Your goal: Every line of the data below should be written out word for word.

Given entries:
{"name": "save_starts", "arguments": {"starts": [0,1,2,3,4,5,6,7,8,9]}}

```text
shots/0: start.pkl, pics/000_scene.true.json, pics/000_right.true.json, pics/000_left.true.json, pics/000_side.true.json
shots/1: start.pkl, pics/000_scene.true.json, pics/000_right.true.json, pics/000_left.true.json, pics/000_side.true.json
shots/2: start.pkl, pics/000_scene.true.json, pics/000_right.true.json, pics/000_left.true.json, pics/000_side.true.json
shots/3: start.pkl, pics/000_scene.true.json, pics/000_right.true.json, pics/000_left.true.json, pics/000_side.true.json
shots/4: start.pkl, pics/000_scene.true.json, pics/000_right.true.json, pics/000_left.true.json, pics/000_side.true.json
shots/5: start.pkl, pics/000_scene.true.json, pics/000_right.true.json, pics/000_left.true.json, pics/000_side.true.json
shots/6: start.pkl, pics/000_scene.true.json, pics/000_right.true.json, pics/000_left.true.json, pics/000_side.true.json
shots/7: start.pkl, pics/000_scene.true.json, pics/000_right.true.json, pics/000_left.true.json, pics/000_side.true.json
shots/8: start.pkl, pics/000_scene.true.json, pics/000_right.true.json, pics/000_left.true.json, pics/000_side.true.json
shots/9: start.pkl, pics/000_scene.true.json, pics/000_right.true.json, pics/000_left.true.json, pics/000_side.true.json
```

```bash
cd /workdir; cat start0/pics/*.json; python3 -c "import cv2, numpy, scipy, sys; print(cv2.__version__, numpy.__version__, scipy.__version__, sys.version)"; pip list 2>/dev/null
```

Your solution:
{"name": "save_starts", "arguments": {"starts": [0,1,2,3,4,5,6,7,8,9]}}

```text
shots/0: start.pkl, pics/000_scene.true.json, pics/000_right.true.json, pics/000_left.true.json, pics/000_side.true.json
shots/1: start.pkl, pics/000_scene.true.json, pics/000_right.true.json, pics/000_left.true.json, pics/000_side.true.json
shots/2: start.pkl, pics/000_scene.true.json, pics/000_right.true.json, pics/000_left.true.json, pics/000_side.true.json
shots/3: start.pkl, pics/000_scene.true.json, pics/000_right.true.json, pics/000_left.true.json, pics/000_side.true.json
shots/4: start.pkl, pics/000_scene.true.json, pics/000_right.true.json, pics/000_left.true.json, pics/000_side.true.json
shots/5: start.pkl, pics/000_scene.true.json, pics/000_right.true.json, pics/000_left.true.json, pics/000_side.true.json
shots/6: start.pkl, pics/000_scene.true.json, pics/000_right.true.json, pics/000_left.true.json, pics/000_side.true.json
shots/7: start.pkl, pics/000_scene.true.json, pics/000_right.true.json, pics/000_left.true.json, pics/000_side.true.json
shots/8: start.pkl, pics/000_scene.true.json, pics/000_right.true.json, pics/000_left.true.json, pics/000_side.true.json
shots/9: start.pkl, pics/000_scene.true.json, pics/000_right.true.json, pics/000_left.true.json, pics/000_side.true.json
```

```bash
cd /workdir; cat start0/pics/*.json; python3 -c "import cv2, numpy, scipy, sys; print(cv2.__version__, numpy.__version__, scipy.__version__, sys.version)"; pip list 2>/dev/null
```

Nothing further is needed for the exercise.